Earlier Saturday night, he had sat with a patient and held her hand as she took her last breath. Now, her body lay inside the truck.
"I never had the patience to sit with somebody I'd just met until they took their last breath. But I really liked this lady's cardigan and pajamas so I decided to stay and get to know her a little," he said over text message. "Her hair was elegantly done with a sharp, meticulous clip and casually pulled up with a bandana that matched her house clothes. Perhaps if she'd covered her face with it instead, she wouldn't have ended up here in the first place. But she didn't die alone."
One of the many unique horrors of the coronavirus is that its victims are frequently forced to die alone, isolated from relatives and friends, because of its high infection rate.
The nurse's patient was 71 and otherwise healthy. He described how she gasped for air as she died. He said she had tested positive about a week ago and was sent home, only to return on Saturday with shortness of breath. She asked not to be intubated and died overnight.

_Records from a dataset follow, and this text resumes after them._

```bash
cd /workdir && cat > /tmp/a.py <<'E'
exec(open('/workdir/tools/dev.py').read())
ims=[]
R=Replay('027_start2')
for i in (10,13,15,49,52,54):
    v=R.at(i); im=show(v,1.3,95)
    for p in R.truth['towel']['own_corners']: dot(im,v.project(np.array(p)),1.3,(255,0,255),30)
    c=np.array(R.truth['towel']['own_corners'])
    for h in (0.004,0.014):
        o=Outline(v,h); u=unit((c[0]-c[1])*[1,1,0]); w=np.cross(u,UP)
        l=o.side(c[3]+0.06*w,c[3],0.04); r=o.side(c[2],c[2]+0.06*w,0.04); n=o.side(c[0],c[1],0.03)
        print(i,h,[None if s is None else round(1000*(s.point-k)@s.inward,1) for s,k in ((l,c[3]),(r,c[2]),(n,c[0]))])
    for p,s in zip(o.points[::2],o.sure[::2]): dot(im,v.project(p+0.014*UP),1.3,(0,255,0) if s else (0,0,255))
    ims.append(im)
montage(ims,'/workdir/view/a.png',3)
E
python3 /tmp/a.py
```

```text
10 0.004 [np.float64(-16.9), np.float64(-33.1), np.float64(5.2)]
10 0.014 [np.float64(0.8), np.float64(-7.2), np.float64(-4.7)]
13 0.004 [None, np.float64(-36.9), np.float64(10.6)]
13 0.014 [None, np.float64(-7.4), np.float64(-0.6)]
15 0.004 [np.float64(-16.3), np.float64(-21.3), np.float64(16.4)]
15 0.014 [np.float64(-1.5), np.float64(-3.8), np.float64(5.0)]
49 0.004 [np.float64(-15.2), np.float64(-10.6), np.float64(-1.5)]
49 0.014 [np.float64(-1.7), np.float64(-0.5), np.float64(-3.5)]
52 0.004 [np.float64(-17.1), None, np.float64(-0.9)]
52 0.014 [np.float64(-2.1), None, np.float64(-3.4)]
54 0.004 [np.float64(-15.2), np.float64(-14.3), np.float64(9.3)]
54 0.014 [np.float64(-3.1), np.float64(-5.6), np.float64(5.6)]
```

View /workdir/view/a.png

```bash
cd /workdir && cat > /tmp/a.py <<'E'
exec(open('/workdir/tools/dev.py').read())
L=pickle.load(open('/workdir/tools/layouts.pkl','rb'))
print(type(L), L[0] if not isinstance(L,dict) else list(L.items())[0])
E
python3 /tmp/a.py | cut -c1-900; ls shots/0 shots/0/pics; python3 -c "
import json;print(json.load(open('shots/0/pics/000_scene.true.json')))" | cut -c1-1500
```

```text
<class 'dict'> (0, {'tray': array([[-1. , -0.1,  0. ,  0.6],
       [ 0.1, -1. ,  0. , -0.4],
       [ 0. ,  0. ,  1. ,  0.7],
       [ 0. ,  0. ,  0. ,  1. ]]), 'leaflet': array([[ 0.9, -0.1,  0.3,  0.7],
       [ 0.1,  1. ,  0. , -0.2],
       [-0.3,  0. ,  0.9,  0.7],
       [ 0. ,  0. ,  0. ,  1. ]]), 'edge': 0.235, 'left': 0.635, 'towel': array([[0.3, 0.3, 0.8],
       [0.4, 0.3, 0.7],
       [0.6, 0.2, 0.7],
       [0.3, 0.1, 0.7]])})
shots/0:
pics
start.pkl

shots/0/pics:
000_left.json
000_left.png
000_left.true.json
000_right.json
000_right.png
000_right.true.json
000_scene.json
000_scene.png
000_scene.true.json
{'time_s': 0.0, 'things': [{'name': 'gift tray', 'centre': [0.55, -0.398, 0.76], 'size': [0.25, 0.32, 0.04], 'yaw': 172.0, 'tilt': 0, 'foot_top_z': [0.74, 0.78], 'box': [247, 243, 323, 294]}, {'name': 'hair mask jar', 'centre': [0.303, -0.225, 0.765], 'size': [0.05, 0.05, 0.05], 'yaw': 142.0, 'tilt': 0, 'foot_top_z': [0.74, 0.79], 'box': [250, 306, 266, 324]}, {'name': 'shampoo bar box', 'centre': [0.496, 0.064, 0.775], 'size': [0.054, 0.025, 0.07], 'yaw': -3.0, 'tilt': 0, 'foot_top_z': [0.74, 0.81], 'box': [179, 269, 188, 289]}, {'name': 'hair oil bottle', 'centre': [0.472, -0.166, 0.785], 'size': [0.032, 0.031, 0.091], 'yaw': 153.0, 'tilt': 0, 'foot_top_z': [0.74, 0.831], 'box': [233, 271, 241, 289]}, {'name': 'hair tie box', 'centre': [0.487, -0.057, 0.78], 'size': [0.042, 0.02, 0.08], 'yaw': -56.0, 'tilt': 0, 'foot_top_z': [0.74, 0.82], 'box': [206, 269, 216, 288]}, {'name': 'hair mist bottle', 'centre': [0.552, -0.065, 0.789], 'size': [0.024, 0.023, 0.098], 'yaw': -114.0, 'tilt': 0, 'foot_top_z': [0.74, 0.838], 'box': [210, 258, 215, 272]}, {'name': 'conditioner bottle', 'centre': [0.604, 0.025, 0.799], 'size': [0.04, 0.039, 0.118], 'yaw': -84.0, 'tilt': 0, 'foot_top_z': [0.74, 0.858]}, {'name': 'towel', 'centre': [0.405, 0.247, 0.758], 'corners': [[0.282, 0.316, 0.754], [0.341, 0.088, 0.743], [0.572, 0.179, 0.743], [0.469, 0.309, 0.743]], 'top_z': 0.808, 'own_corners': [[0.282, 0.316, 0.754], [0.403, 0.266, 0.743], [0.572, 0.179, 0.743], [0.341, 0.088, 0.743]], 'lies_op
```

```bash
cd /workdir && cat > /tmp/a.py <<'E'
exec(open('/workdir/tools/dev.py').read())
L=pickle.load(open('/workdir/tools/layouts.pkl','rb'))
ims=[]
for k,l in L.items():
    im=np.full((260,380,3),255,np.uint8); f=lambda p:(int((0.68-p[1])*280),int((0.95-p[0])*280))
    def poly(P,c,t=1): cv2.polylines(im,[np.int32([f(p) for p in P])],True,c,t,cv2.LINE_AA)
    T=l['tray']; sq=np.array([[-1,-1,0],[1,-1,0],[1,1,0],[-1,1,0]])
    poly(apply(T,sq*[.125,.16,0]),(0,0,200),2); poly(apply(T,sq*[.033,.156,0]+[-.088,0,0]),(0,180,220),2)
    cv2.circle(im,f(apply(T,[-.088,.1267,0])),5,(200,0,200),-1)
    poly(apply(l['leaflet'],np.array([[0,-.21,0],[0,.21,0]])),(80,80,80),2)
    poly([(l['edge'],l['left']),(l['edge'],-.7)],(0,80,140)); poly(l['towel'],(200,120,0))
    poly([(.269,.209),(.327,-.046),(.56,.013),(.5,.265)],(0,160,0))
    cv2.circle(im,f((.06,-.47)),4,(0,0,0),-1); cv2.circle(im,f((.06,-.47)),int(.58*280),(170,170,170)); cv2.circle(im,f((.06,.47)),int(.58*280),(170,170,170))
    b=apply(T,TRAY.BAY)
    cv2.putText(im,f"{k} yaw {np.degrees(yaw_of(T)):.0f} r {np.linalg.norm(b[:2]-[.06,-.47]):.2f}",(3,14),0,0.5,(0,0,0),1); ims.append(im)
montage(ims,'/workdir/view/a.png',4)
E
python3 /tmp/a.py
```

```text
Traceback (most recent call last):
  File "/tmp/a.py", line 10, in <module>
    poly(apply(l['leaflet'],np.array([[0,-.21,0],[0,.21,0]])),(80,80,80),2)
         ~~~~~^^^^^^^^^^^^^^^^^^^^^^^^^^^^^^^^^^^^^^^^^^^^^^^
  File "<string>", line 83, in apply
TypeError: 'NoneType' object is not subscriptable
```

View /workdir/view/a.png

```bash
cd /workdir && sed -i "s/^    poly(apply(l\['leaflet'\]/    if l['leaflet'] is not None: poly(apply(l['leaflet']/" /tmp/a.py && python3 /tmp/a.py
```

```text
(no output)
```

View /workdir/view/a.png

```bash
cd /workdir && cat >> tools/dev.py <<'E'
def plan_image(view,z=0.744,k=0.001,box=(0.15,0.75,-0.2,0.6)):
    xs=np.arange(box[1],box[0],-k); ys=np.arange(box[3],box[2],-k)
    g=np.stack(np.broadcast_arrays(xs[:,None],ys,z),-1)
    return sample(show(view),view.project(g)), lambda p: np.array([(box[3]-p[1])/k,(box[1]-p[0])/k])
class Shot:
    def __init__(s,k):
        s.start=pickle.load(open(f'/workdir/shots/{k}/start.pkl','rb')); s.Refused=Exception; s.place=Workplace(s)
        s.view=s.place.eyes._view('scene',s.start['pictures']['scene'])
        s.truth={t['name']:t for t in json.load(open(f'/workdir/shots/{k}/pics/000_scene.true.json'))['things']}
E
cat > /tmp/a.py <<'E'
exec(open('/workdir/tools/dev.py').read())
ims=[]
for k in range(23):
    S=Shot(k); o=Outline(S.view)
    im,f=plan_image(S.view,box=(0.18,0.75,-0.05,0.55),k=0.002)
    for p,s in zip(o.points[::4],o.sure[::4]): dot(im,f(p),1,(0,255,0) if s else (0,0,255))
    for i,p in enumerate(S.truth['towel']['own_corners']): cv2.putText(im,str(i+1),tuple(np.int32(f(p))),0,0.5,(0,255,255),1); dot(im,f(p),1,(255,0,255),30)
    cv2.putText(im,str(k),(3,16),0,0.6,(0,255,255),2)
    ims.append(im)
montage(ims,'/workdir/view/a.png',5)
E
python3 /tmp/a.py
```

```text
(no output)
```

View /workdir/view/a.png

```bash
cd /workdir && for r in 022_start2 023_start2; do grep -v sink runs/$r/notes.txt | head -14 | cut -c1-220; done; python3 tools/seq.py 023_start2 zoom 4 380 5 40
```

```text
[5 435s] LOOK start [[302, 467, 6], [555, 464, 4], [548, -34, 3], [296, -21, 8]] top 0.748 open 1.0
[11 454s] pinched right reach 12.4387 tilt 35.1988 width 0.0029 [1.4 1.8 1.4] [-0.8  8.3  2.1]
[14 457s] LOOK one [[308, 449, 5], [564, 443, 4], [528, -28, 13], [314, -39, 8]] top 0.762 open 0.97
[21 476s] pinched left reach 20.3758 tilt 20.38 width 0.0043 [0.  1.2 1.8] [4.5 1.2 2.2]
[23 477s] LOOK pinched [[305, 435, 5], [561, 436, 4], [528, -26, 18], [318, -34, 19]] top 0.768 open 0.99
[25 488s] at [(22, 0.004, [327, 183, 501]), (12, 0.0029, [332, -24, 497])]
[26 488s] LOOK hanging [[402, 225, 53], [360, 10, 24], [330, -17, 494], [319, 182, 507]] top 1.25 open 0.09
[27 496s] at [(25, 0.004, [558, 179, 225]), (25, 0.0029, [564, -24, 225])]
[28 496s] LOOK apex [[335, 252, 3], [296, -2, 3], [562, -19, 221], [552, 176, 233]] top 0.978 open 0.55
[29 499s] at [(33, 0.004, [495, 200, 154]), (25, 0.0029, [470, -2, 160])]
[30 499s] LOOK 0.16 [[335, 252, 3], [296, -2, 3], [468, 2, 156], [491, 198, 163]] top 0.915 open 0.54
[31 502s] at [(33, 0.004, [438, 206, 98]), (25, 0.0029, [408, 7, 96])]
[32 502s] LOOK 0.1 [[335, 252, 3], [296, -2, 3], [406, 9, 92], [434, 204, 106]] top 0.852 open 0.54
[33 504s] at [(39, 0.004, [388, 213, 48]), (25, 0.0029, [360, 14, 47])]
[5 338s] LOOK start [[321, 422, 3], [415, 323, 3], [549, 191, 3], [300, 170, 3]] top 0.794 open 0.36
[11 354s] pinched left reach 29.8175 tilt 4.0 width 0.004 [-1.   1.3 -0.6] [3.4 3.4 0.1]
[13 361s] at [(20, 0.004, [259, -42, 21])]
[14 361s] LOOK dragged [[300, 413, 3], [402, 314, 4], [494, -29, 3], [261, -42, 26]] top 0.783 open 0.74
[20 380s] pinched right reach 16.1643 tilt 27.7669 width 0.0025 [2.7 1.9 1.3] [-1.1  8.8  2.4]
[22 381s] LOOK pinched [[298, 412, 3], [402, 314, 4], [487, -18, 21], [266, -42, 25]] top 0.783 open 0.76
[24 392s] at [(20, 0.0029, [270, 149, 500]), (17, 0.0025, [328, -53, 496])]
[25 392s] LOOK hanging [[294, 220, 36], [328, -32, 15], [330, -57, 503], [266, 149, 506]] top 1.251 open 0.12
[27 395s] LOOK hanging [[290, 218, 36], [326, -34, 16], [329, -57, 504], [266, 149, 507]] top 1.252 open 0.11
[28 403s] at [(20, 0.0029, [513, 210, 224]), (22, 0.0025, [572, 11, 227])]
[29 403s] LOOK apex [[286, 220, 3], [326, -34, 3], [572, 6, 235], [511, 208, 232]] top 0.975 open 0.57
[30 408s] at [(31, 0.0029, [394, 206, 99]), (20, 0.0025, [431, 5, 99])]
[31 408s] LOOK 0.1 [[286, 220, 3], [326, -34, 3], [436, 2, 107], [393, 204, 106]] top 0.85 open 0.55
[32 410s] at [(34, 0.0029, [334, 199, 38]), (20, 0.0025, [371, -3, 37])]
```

As of Saturday night in New York City, 672 people are known to have died from COVID-19 since the coronavirus outbreak began, with well over 30,000 known to be infected. Hospitals around the city are stretched to the limit, handling a constant influx of patients while running dangerously low on personal protective equipment like masks and gowns for doctors and nurses.
The nurse described a horrific Catch-22. "If we are covid positive, we are expected to work for as long as we are asymptomatic. However we cannot get tested unless we are symptomatic," he said. "They don't want to test us because, at the rates we are exposed, we are likely all sick and we don't know it."
"We are rationed personal protective equipment to absurdity," the nurse said. He said they were given "one disposable mask and one disposable gown that we must sign out for, that is expected to be used for five 12-hour shifts before they will be replaced."
Gov. Andrew Cuomo has pledged to deliver more supplies for doctors and nurses, and said his office was "actively looking into" whether CDC guidelines on their use were sufficient. The nurse described a chaotic situation at his hospital, with ever-changing rules. "Everything changes from day to day at work," he said. "They are scrambling to figure out what to do as we go."
"A week ago we were instructed to take off our masks at work. Now we are being instructed to wear them at all times because so many of us are testing positive."
Texting on Sunday morning, he said he had to go to sleep, because another long shift awaited him. He couldn't get the images of the truck out of his head.
"Maybe as a Jew i relate it to all of the Holocaust footage because that's my only point of reference for such an image of humans," he said. "[N]ever seen something quite like it."